29.「質問の力」で介護現場を成長させる
2025.05.01 |投稿者:神内秀之介
介護現場での人材育成は、利用者さんへのケアの質を高めるためにも、職場の未来を支える重要なテーマです。そして、ただ答えを教えるだけではなく、共に考え、学び合う方法が、育成の成功の鍵を握っています。古代ギリシャの哲学者ソクラテスが用いた「対話法」は、介護現場での教育や人材育成に大いに活用できる考え方です。
「質問の力」で考える力を引き出す
ソクラテスは、答えを一方的に教えるのではなく、相手に問いかけを続けることで、自ら答えに気づく道を示しました。
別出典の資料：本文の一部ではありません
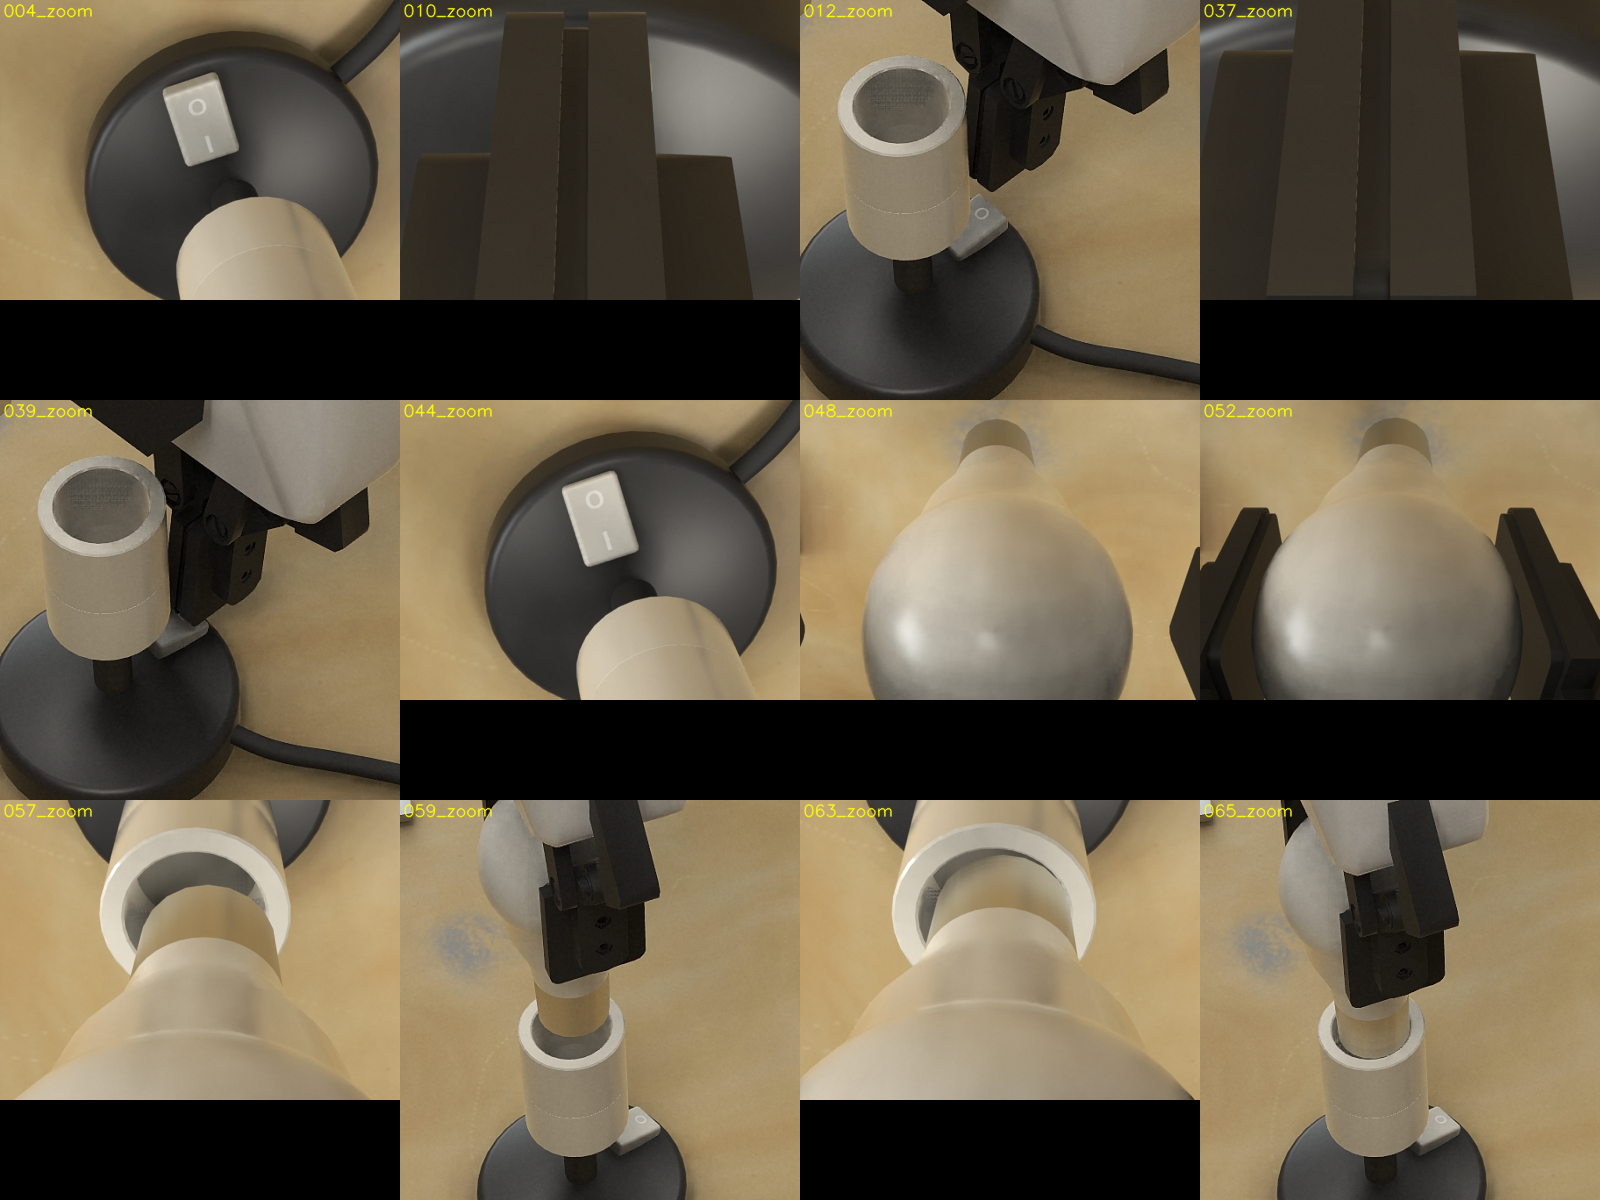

介護の人材育成でも、この「質問の力」を活用することで、スタッフ一人ひとりの考える力を引き出すことができます。例えば、スタッフがケアに迷ったときに、「どうすれば利用者さんにもっと安心してもらえると思う?」と問いかけることで、自ら考え、答えを見つけるプロセスを促すことができます。
「知っているつもり」に気づかせる
ソクラテスは、「何もわかっていないのに、わかっていると思い込むこと」が人を成長から遠ざけると指摘しました。介護現場でも、新人スタッフや経験の浅い人が「これが正しいケアです」と固定的な考えを持ってしまうことがあります。しかし、現実の介護には多様性があり、一つの正解では対応できない場面が多いものです。質問を通じて、「なぜその方法が良いと思ったのか?」「他の方法は考えられないかな?」と問いかけることで、柔軟な思考と学びの姿勢を育てることができます。
普遍的な真理を問い直す勇気
ソクラテスの哲学は、「これが正しい」という普遍的な真理そのものを疑うことから始まります。介護現場でも、業界の常識や従来からのやり方をそのまま鵜呑みにするのではなく、「本当にそれが最適か?」を問い直すことが大切です。新しいスタッフの視点や、現場で感じた違和感を活かしながら、「もっと良い方法はないか?」と職場全体で考え続ける姿勢が、ケアの質をさらに向上させる原動力になるでしょう。
まとめ
ソクラテス式の問いかけを活用することで、介護現場の人材育成はより深く、実践的なものになります。「答えを与える」のではなく「問いかける」ことで、スタッフ一人ひとりが自ら考え、成長する力を引き出します。そして、それはただのスキル向上だけでなく、チーム全体の活性化や利用者さんへのより良いケアへと繋がっていくのです。